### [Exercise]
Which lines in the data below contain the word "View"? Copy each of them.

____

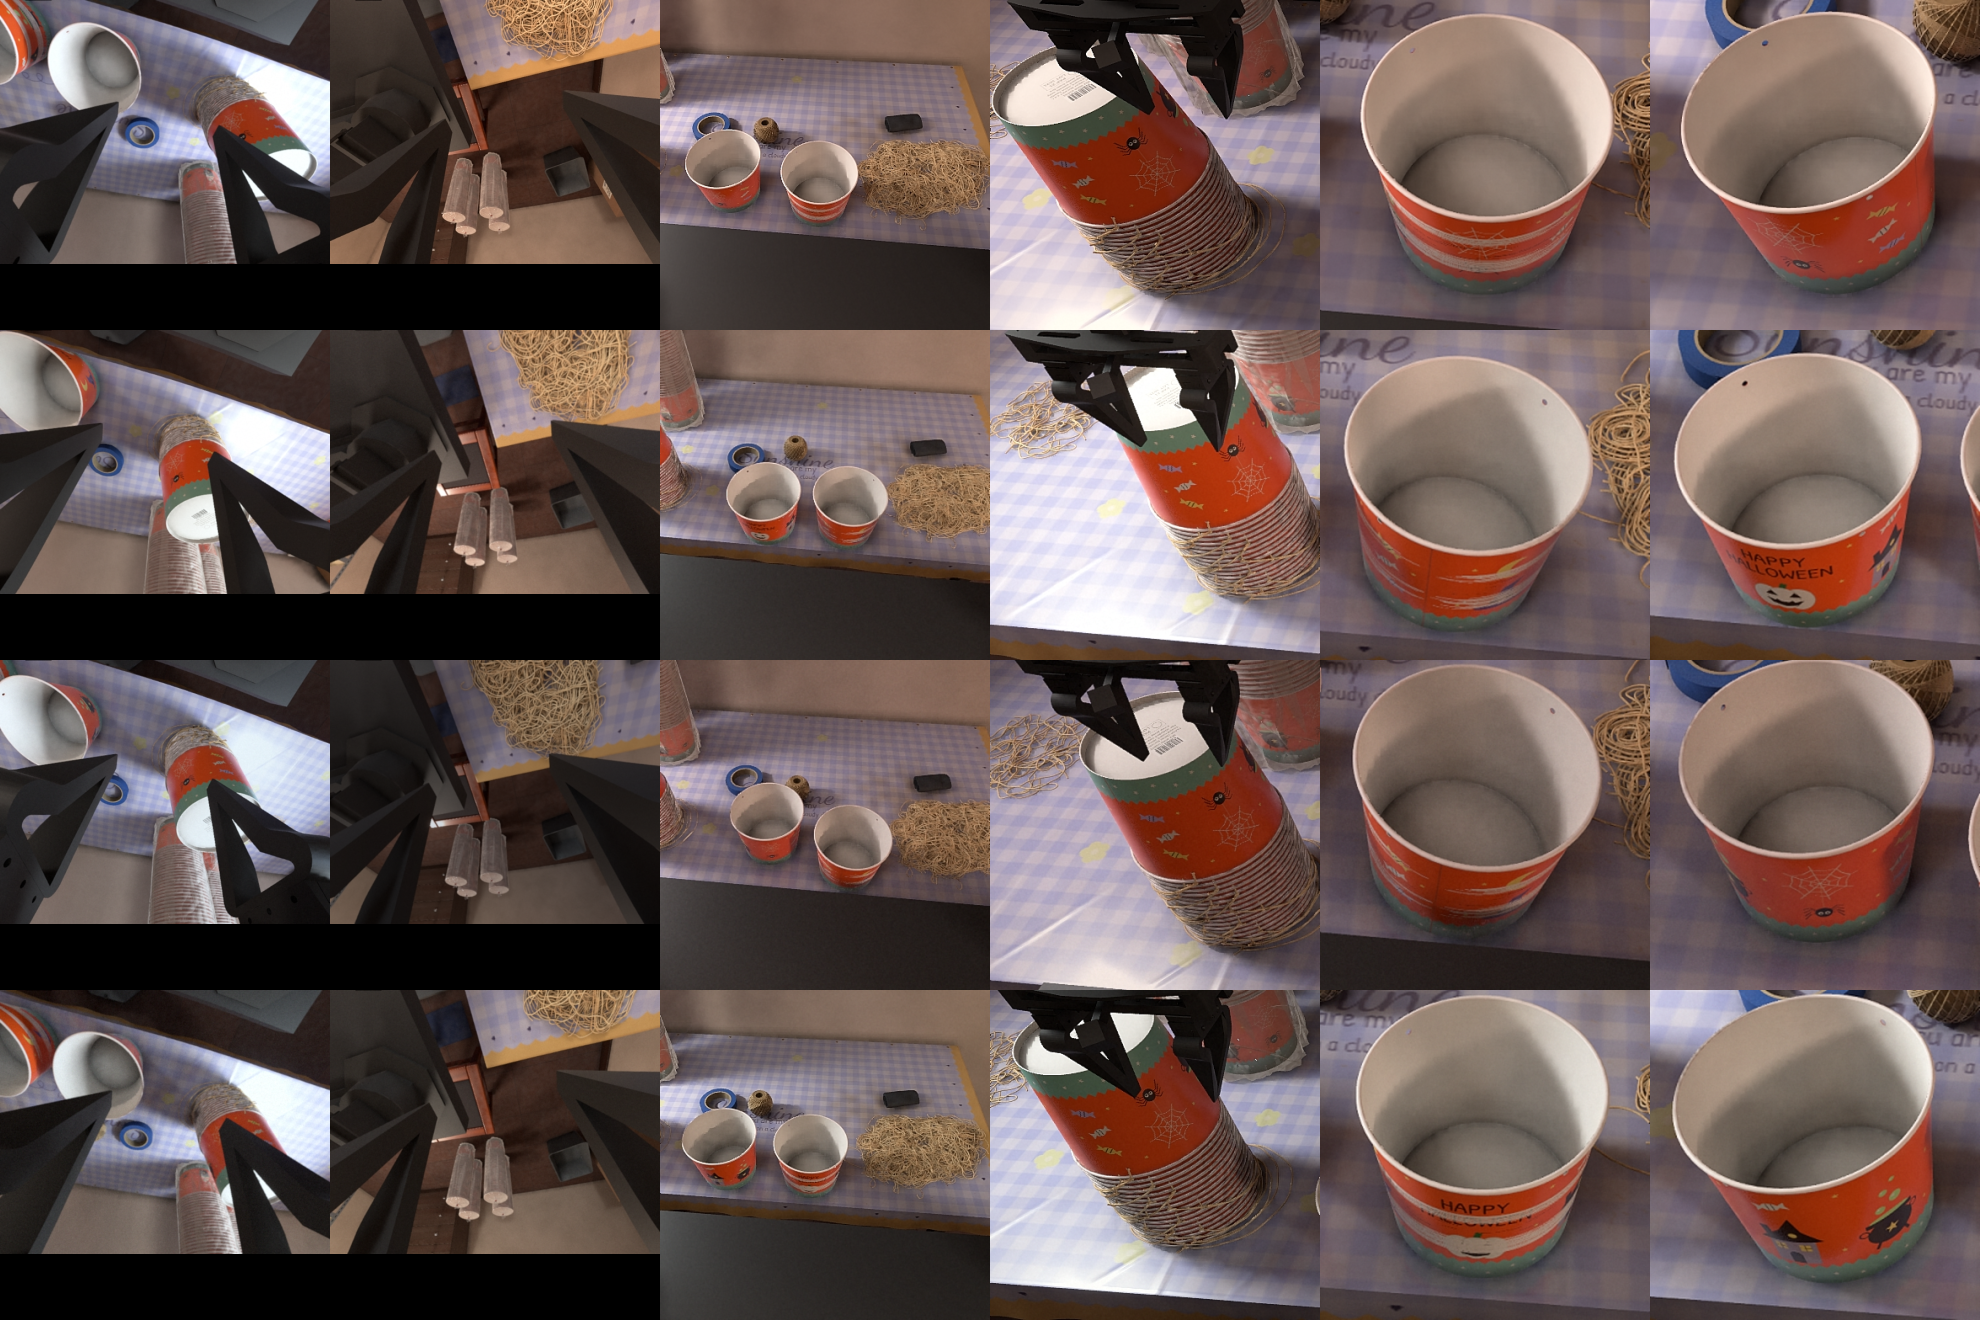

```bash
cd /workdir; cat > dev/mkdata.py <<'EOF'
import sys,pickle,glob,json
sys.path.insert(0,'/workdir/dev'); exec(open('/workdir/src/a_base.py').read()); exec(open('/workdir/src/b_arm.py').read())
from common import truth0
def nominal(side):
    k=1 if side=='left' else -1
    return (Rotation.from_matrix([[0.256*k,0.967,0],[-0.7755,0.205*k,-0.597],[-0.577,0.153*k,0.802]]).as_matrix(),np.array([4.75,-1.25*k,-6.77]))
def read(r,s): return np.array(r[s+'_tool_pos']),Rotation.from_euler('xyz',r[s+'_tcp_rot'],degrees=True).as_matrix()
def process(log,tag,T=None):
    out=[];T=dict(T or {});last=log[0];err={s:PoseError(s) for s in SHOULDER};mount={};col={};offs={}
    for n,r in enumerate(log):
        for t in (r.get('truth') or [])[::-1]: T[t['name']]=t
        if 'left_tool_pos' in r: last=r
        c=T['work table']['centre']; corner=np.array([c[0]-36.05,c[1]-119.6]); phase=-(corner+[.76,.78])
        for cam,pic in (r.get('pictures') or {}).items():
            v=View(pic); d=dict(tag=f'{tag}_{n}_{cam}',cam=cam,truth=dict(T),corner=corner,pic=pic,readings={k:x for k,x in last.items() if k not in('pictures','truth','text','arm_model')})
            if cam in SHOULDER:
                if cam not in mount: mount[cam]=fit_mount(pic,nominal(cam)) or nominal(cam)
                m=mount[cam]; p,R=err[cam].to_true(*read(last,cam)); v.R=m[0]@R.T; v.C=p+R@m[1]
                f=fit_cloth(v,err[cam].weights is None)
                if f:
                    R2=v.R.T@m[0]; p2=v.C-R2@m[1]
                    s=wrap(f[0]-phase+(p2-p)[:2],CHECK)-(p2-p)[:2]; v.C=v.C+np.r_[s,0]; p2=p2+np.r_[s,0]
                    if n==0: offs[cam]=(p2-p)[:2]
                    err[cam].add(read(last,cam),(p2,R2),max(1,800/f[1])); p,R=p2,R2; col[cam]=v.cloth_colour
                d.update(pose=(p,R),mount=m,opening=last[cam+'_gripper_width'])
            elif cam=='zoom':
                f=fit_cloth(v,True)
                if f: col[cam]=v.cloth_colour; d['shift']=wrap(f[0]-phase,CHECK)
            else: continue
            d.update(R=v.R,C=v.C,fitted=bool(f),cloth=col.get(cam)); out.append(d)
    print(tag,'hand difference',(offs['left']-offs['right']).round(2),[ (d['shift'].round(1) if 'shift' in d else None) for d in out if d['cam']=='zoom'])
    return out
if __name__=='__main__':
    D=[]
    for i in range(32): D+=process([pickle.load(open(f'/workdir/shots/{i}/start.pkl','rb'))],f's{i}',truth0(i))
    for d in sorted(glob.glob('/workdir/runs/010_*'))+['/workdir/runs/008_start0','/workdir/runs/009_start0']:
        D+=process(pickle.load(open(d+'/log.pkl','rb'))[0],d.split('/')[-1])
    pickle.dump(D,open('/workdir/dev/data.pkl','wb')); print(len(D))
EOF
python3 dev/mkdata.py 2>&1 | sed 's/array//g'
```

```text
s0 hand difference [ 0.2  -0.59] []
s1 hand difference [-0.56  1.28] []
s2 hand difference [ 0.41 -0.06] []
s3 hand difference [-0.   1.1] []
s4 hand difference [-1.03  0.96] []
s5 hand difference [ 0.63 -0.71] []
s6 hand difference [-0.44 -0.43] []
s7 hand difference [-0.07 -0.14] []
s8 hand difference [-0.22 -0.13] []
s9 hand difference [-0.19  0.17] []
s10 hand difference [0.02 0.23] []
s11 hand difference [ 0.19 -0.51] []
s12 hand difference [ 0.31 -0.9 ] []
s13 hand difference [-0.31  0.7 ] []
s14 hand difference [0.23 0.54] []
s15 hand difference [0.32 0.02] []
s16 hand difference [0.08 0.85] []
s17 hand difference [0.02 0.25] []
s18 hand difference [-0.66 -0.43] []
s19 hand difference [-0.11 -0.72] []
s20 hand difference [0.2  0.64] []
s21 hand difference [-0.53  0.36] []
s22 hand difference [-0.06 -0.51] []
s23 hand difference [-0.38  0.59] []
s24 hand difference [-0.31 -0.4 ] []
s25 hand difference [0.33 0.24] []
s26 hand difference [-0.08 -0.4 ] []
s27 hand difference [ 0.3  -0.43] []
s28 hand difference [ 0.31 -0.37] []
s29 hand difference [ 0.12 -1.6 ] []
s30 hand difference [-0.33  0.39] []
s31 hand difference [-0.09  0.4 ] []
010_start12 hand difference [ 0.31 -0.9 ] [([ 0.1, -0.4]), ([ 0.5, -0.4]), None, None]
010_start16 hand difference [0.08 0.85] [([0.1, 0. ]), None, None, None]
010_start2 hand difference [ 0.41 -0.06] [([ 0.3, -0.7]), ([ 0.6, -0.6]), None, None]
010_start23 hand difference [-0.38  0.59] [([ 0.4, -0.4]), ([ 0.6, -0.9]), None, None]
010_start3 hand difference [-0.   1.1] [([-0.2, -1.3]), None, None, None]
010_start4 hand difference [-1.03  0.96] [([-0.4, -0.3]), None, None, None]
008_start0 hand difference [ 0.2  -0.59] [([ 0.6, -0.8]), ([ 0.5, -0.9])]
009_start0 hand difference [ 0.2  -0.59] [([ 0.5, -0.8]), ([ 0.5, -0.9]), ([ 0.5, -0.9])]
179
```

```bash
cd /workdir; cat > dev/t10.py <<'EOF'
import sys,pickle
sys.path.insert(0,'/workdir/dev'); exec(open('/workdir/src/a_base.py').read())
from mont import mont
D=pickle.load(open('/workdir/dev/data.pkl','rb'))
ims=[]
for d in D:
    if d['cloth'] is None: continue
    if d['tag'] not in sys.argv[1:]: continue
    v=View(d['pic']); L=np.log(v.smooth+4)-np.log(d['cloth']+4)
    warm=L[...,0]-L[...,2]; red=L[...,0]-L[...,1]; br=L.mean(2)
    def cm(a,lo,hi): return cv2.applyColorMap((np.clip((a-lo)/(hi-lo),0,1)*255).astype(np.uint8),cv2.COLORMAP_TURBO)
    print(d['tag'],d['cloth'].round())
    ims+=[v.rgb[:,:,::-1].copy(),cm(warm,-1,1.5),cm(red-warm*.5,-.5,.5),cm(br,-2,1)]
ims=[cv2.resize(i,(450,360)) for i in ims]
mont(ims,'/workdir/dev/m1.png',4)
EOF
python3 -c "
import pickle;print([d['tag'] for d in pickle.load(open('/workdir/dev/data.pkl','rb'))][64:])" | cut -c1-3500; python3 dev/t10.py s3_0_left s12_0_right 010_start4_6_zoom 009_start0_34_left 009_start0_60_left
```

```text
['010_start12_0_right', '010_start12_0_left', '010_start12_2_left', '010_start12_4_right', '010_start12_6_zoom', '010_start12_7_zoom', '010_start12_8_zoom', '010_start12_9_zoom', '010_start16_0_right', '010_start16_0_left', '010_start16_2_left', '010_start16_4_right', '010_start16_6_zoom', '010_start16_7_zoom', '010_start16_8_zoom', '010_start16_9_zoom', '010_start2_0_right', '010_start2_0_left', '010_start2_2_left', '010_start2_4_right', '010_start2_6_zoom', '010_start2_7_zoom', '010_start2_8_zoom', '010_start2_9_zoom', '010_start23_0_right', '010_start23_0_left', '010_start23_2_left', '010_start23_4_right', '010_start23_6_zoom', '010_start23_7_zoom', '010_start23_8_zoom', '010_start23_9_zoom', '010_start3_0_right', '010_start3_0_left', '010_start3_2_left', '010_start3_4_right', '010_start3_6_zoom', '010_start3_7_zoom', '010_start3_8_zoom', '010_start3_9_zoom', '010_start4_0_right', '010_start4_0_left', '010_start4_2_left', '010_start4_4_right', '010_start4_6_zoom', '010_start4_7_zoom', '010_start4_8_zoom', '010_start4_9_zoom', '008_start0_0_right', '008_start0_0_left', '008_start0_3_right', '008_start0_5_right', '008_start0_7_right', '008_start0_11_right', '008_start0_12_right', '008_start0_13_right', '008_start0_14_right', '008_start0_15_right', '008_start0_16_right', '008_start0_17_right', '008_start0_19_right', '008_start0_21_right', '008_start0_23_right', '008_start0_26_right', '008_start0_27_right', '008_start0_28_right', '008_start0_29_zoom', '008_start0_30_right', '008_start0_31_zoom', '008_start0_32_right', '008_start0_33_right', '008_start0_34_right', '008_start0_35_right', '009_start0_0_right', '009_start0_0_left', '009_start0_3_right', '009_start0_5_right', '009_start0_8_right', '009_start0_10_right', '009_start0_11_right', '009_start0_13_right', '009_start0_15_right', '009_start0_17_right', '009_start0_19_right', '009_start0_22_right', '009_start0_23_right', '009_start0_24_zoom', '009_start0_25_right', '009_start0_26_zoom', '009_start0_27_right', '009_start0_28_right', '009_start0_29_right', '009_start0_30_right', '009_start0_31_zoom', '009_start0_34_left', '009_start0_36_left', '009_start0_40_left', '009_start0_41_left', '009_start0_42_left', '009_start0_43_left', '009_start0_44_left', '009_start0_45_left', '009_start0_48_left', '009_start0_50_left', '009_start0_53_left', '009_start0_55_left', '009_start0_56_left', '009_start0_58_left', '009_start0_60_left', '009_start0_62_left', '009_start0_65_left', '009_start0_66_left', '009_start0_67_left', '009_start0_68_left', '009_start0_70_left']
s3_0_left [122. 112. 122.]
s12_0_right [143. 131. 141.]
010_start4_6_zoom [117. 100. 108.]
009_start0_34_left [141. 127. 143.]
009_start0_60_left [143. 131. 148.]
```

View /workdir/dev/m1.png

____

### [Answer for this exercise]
            v=View(pic); d=dict(tag=f'{tag}_{n}_{cam}',cam=cam,truth=dict(T),corner=corner,pic=pic,readings={k:x for k,x in last.items() if k not in('pictures','truth','text','arm_model')})
    v=View(d['pic']); L=np.log(v.smooth+4)-np.log(d['cloth']+4)
View /workdir/dev/m1.png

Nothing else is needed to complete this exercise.